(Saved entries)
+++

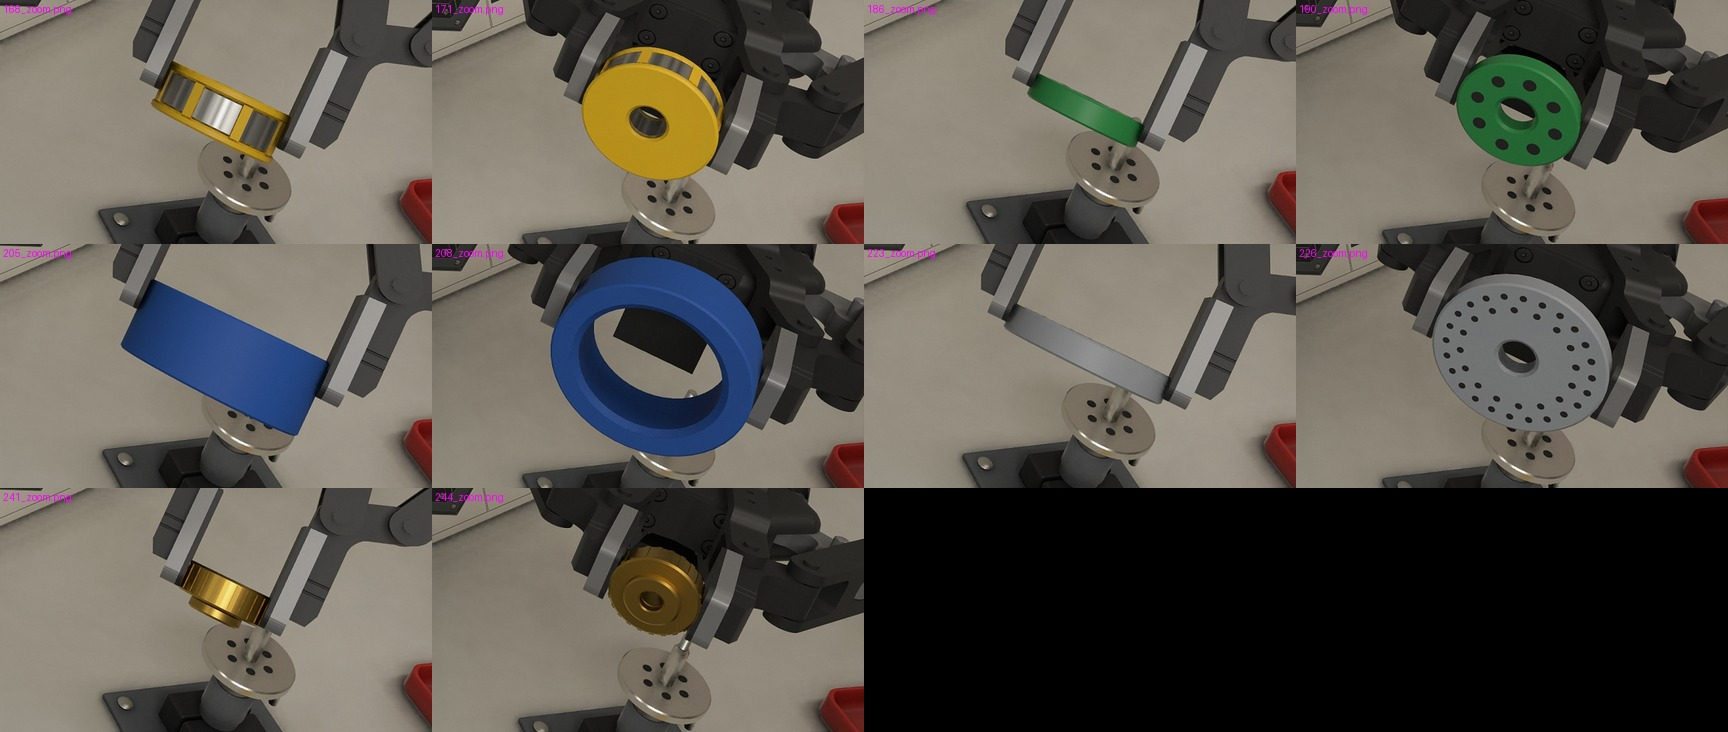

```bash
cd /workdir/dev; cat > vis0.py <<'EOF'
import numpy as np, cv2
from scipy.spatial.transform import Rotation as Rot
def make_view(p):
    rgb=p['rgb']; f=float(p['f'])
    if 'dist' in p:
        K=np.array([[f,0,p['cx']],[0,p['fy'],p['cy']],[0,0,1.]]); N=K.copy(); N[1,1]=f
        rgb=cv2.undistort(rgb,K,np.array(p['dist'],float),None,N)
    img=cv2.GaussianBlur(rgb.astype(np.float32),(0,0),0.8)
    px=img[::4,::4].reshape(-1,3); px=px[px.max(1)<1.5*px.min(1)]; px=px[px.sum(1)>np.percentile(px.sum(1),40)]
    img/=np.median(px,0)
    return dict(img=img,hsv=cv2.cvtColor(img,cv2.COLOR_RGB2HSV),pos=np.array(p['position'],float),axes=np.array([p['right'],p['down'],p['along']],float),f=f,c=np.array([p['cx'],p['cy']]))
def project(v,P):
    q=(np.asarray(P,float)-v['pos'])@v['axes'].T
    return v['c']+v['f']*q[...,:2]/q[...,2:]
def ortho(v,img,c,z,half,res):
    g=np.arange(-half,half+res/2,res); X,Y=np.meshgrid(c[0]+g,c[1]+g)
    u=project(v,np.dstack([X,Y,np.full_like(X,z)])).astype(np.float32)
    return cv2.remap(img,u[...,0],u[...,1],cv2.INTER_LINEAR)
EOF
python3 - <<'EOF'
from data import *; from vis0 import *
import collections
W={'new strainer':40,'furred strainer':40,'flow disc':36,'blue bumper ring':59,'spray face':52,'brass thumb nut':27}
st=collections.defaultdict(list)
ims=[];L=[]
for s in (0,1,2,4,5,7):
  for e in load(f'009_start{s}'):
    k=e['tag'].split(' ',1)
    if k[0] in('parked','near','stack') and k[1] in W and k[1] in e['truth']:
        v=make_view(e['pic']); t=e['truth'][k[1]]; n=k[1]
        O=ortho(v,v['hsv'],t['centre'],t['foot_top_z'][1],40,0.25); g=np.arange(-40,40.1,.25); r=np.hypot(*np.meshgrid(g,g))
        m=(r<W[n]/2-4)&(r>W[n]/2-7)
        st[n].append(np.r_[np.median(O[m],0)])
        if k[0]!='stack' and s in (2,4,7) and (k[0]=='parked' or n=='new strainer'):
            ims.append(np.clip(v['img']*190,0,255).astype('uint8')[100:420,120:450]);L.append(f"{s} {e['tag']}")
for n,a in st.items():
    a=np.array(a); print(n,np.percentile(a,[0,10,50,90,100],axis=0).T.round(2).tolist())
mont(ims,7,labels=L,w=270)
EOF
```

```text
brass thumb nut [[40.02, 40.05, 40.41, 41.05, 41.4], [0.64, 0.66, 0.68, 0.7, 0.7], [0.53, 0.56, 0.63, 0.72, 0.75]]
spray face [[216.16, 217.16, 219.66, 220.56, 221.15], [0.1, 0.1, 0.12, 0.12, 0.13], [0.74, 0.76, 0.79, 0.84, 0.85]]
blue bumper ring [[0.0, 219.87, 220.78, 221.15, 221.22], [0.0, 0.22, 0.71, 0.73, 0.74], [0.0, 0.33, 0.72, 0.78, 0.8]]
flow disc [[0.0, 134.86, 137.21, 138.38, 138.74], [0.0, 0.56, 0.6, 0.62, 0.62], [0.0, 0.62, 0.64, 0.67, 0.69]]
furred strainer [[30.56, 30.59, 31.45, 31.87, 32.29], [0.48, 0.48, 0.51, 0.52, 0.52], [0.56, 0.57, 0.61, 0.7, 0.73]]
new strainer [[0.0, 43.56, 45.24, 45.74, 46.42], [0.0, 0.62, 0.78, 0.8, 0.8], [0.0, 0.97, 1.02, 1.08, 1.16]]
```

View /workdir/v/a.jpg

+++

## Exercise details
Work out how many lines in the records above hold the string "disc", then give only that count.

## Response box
2